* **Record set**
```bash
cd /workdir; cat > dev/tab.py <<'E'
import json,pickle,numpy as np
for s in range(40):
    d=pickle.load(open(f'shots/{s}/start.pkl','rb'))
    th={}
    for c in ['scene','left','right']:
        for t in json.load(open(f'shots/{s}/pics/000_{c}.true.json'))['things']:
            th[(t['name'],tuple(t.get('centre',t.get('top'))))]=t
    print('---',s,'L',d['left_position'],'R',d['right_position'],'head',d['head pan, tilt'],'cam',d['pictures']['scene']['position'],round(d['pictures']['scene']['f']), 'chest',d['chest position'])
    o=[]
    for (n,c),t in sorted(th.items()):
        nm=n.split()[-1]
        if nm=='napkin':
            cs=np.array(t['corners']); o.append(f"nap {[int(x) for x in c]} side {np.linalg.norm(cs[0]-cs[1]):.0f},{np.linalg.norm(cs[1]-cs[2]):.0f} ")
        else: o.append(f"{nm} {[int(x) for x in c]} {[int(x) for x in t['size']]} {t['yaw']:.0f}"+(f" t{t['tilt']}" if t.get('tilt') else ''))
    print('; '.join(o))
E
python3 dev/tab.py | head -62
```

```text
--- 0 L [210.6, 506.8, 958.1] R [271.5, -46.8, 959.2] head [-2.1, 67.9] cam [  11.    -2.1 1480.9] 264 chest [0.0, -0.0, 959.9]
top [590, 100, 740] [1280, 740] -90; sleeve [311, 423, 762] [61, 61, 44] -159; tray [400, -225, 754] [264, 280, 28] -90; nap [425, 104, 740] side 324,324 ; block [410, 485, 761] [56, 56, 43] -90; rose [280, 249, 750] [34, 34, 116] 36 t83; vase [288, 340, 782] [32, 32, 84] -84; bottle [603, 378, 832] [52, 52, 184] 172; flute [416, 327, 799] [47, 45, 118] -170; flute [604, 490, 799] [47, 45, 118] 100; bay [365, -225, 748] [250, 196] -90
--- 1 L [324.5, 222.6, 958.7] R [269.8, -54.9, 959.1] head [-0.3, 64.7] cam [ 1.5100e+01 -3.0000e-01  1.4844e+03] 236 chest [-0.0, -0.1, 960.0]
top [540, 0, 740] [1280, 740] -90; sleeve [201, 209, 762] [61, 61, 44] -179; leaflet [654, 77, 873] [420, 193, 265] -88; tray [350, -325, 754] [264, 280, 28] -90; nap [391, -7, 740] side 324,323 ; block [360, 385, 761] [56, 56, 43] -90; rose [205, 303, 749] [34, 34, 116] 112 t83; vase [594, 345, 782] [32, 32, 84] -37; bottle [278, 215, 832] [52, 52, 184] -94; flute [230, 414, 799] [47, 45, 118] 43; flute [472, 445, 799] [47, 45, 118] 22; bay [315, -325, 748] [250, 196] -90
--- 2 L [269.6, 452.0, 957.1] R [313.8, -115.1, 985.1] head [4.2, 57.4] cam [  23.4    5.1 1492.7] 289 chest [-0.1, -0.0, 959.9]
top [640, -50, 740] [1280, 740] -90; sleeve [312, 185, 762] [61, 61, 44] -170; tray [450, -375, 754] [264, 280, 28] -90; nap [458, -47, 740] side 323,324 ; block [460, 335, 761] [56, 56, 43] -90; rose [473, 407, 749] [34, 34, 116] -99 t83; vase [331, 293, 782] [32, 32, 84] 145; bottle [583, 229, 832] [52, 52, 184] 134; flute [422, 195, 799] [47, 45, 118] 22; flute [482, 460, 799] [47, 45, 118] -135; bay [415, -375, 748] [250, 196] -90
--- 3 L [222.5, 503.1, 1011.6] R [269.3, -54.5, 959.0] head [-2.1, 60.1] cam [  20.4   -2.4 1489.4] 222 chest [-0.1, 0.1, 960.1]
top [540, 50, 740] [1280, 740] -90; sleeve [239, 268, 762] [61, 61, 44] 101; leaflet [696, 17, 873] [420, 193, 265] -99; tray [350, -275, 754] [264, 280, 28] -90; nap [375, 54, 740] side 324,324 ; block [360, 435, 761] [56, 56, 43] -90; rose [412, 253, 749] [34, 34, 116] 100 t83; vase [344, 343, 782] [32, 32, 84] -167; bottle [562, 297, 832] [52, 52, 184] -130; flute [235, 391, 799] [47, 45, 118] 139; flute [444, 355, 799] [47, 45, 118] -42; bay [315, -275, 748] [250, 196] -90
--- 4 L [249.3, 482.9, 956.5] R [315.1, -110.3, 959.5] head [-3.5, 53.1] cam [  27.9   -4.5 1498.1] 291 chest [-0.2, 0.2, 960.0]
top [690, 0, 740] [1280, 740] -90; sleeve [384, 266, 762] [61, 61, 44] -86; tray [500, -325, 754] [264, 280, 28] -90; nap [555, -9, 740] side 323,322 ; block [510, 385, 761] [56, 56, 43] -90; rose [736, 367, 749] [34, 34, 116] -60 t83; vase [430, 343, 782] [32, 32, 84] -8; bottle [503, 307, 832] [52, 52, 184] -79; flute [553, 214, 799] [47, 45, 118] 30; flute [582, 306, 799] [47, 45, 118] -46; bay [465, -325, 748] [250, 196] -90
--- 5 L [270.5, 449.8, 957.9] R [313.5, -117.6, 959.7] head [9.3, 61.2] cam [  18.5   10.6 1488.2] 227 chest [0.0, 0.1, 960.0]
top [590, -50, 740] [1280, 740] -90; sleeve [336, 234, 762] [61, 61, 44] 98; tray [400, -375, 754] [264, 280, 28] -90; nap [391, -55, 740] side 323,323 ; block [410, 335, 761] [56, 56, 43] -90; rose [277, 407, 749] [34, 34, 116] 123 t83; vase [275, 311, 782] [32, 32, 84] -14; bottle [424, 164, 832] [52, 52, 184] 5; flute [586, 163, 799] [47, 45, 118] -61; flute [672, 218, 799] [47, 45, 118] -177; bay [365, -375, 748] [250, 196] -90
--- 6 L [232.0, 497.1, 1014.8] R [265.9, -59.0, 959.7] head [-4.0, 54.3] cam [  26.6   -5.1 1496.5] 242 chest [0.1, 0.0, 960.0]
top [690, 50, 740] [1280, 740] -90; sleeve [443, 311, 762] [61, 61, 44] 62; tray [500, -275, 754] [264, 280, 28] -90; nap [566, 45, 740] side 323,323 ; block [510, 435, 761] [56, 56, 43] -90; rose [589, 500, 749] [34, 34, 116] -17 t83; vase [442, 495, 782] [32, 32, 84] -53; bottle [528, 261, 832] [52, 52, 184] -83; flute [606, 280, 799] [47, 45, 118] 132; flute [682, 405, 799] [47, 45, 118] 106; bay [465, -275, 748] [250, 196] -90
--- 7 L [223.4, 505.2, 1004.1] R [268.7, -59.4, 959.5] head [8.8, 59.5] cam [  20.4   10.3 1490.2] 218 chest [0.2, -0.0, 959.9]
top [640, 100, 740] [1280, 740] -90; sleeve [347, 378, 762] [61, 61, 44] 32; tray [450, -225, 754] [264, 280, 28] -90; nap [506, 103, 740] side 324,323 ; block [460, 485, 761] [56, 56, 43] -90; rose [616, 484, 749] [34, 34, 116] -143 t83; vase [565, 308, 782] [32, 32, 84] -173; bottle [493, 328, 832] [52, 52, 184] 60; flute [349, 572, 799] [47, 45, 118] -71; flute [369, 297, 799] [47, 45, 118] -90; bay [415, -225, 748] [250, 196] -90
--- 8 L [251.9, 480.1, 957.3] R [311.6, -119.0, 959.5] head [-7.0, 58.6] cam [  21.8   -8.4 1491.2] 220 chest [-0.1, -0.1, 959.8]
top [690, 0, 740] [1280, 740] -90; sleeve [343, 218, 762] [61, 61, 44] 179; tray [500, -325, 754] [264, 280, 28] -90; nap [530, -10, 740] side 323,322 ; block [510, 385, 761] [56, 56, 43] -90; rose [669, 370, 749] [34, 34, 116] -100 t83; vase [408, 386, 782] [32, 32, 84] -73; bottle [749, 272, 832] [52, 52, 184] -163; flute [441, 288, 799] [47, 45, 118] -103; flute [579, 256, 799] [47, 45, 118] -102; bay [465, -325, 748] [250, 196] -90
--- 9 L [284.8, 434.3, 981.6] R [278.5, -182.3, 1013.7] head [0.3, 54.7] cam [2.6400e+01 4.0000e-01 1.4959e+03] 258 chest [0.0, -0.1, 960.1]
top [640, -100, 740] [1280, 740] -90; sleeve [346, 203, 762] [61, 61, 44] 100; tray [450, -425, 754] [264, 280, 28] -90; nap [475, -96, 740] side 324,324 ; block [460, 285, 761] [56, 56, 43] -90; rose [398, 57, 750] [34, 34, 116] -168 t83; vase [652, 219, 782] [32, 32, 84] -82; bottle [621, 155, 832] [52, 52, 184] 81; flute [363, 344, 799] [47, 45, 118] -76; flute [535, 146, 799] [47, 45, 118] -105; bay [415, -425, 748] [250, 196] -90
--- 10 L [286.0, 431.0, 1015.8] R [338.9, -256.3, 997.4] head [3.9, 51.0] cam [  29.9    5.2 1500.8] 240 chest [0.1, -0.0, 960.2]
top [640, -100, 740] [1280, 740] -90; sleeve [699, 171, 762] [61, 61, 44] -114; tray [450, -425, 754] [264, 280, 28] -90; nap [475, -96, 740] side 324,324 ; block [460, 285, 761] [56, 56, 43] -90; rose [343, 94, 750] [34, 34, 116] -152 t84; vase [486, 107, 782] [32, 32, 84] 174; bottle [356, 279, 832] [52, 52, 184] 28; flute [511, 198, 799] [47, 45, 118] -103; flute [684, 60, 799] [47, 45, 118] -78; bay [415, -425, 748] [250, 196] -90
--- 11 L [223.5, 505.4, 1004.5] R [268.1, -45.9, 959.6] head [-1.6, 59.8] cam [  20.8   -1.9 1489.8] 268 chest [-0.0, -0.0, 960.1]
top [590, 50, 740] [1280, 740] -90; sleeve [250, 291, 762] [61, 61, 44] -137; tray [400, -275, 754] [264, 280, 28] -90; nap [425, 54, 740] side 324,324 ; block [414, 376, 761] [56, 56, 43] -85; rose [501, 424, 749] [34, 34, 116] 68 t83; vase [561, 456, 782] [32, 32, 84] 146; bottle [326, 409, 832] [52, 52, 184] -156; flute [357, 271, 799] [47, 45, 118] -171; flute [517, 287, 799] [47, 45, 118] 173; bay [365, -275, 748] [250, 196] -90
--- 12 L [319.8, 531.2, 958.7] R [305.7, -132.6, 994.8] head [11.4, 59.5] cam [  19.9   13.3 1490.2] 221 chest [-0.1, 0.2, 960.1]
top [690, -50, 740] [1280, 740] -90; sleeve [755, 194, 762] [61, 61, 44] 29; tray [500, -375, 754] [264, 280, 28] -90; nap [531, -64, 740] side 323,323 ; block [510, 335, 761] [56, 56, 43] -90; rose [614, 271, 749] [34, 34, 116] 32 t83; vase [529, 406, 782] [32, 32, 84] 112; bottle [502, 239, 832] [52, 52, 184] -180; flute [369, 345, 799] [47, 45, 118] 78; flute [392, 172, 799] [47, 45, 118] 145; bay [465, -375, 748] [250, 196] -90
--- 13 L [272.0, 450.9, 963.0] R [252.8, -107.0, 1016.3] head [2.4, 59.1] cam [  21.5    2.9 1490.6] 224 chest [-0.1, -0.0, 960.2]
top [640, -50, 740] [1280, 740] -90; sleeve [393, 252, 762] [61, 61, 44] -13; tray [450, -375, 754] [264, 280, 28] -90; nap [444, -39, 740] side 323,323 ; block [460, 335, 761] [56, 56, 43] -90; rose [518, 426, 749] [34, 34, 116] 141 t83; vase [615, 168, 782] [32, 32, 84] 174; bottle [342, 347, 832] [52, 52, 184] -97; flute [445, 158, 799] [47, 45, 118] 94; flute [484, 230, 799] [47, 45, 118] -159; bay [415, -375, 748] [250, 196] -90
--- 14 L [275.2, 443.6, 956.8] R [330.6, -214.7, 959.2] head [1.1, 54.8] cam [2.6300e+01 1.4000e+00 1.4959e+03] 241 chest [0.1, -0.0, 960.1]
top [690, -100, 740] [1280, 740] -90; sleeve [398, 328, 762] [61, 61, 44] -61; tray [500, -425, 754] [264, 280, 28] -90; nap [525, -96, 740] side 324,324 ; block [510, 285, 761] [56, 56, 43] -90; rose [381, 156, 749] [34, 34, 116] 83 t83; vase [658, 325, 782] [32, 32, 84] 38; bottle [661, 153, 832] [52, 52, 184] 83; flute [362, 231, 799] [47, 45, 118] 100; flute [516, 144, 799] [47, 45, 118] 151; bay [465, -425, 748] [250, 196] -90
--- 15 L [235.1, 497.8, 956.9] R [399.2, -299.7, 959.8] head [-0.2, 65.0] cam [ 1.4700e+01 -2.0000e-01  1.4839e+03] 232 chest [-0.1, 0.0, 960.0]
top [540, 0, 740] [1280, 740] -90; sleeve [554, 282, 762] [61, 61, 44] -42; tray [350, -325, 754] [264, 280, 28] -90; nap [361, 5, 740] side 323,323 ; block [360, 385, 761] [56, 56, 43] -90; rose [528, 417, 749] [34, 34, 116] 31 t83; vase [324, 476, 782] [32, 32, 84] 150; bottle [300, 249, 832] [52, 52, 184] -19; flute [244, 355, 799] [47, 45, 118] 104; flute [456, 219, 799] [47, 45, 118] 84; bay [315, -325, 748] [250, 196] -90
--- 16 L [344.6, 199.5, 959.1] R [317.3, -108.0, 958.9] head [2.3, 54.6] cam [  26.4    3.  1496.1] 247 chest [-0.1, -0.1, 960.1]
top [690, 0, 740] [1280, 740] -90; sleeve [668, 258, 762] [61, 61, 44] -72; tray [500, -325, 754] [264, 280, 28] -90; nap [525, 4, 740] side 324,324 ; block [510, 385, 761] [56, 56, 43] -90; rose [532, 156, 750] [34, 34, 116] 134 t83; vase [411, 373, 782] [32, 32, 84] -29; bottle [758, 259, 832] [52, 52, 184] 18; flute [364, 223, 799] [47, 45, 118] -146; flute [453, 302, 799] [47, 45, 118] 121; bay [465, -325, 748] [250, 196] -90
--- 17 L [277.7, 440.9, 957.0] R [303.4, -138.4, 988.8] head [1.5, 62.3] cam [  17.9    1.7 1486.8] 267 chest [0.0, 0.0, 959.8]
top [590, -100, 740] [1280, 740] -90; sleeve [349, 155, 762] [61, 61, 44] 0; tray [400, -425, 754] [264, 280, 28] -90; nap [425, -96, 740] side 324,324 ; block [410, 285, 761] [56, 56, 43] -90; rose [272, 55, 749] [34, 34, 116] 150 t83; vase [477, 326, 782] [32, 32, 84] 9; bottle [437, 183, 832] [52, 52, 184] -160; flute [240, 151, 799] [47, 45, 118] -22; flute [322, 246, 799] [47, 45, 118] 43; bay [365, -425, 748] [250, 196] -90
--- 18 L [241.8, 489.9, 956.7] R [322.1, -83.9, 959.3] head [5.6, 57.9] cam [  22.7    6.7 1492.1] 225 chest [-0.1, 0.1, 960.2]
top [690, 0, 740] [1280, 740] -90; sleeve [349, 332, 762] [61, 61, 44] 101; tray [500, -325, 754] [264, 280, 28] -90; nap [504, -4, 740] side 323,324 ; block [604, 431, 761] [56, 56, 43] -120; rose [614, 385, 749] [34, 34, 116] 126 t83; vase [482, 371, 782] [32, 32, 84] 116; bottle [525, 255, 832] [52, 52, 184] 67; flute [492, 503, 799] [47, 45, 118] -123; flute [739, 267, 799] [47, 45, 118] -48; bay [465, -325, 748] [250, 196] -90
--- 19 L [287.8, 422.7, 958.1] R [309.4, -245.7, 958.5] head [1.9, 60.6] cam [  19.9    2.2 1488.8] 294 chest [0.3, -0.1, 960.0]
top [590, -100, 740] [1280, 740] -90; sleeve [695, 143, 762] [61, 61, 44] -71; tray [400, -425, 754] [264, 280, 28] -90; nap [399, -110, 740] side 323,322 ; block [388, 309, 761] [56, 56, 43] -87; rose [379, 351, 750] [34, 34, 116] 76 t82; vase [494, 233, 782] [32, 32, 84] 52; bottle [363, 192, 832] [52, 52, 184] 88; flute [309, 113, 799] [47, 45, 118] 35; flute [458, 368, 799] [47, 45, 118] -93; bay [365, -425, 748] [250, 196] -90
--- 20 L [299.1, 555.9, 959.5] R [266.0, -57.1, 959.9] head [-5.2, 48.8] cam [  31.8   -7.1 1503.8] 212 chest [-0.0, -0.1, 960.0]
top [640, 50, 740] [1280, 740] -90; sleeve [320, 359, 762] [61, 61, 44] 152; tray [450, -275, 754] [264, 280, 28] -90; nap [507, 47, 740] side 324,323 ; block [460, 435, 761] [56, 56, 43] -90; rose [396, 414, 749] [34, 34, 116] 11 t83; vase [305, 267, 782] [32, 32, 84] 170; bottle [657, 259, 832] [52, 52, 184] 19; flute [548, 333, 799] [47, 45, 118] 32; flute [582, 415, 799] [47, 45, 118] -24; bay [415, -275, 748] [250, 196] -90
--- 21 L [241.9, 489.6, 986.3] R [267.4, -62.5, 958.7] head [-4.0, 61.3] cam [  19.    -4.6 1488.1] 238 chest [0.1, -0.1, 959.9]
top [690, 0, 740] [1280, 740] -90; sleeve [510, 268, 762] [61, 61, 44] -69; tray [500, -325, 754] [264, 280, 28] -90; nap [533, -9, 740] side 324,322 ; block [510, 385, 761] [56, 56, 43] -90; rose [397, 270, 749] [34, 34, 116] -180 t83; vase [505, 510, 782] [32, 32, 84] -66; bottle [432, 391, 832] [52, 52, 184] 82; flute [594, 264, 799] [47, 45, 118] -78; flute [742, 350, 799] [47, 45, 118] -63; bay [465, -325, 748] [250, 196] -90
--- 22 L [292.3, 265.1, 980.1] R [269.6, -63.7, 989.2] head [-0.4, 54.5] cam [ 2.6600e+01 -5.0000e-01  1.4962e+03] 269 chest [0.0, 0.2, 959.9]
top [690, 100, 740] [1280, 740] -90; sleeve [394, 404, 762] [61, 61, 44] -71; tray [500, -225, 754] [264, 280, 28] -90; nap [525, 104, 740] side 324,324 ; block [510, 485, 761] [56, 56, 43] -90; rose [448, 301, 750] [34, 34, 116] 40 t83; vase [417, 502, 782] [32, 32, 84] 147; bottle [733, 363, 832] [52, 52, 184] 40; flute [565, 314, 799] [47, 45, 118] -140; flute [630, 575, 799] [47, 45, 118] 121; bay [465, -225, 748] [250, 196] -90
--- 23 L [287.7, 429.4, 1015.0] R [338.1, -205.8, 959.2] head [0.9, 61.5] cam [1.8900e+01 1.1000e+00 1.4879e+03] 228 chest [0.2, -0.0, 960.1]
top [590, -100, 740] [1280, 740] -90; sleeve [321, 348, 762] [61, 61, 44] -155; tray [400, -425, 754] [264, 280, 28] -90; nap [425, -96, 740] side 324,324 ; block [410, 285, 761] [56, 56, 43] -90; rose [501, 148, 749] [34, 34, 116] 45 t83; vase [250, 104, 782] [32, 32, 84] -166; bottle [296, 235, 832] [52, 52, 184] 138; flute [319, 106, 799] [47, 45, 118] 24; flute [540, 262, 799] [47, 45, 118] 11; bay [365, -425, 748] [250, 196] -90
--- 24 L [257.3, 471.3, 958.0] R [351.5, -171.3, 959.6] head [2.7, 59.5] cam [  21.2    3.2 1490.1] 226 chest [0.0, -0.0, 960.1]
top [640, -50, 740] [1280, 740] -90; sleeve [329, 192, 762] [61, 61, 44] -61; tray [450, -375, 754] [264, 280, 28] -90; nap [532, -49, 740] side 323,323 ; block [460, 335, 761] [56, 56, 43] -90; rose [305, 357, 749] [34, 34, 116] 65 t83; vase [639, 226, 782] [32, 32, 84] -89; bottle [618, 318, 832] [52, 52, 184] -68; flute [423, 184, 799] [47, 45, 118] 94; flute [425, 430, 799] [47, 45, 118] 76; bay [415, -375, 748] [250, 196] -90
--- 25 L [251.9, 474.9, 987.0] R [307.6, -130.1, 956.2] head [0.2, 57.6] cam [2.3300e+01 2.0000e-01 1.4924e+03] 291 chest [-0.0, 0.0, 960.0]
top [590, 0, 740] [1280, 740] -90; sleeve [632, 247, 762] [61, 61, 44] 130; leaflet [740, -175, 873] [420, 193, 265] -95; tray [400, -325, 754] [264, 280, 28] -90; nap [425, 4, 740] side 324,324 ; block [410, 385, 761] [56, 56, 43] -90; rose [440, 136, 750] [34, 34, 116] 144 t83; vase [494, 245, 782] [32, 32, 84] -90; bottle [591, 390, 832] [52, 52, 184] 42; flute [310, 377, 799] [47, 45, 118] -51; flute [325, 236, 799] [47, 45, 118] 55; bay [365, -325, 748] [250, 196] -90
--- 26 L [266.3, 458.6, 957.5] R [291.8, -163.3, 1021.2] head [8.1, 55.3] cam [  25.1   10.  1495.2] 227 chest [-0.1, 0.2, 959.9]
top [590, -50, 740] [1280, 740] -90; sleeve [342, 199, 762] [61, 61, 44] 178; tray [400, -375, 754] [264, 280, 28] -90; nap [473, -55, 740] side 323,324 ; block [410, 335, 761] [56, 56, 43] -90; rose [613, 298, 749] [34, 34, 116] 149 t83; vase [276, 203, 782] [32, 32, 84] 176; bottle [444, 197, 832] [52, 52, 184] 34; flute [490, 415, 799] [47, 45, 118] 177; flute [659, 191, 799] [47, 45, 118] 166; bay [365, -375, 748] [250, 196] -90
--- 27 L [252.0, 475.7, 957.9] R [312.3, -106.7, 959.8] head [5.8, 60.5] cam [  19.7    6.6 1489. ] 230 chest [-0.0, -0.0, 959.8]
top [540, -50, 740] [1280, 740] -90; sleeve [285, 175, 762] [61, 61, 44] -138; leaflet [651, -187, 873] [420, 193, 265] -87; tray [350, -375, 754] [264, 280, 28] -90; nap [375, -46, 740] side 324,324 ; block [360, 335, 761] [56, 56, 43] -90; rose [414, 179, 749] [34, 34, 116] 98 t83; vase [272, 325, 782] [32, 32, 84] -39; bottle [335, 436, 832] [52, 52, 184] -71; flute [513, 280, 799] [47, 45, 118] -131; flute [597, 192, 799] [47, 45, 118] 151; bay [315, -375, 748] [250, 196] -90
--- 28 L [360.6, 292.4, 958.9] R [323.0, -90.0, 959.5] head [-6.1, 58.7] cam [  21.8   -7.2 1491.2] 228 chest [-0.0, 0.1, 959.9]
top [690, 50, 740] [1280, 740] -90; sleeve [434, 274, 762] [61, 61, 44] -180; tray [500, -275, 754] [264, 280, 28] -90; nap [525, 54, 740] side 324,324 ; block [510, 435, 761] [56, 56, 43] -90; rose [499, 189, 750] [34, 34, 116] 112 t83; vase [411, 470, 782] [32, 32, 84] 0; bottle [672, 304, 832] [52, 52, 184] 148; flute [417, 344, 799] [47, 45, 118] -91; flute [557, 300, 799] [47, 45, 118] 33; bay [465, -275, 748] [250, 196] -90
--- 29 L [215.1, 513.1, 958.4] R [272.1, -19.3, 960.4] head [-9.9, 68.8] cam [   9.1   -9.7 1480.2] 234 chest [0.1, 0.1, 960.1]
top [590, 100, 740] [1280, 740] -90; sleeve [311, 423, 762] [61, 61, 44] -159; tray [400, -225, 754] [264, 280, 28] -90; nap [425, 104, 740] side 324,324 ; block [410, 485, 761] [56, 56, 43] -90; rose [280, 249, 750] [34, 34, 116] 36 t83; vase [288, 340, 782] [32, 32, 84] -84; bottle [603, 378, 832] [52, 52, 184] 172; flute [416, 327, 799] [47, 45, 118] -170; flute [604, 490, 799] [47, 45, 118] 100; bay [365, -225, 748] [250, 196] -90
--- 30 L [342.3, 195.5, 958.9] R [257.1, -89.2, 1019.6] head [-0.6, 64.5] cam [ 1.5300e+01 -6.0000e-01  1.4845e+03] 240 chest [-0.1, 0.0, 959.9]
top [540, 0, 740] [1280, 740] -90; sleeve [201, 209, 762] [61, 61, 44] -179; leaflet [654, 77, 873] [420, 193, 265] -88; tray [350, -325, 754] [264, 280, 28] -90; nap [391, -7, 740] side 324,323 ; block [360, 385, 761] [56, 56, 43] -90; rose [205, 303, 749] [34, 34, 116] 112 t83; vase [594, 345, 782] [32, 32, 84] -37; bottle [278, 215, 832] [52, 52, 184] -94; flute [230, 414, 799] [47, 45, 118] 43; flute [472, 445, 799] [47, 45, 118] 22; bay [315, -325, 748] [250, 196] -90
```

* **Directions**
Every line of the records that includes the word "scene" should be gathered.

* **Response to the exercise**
    for c in ['scene','left','right']:
    print('---',s,'L',d['left_position'],'R',d['right_position'],'head',d['head pan, tilt'],'cam',d['pictures']['scene']['position'],round(d['pictures']['scene']['f']), 'chest',d['chest position'])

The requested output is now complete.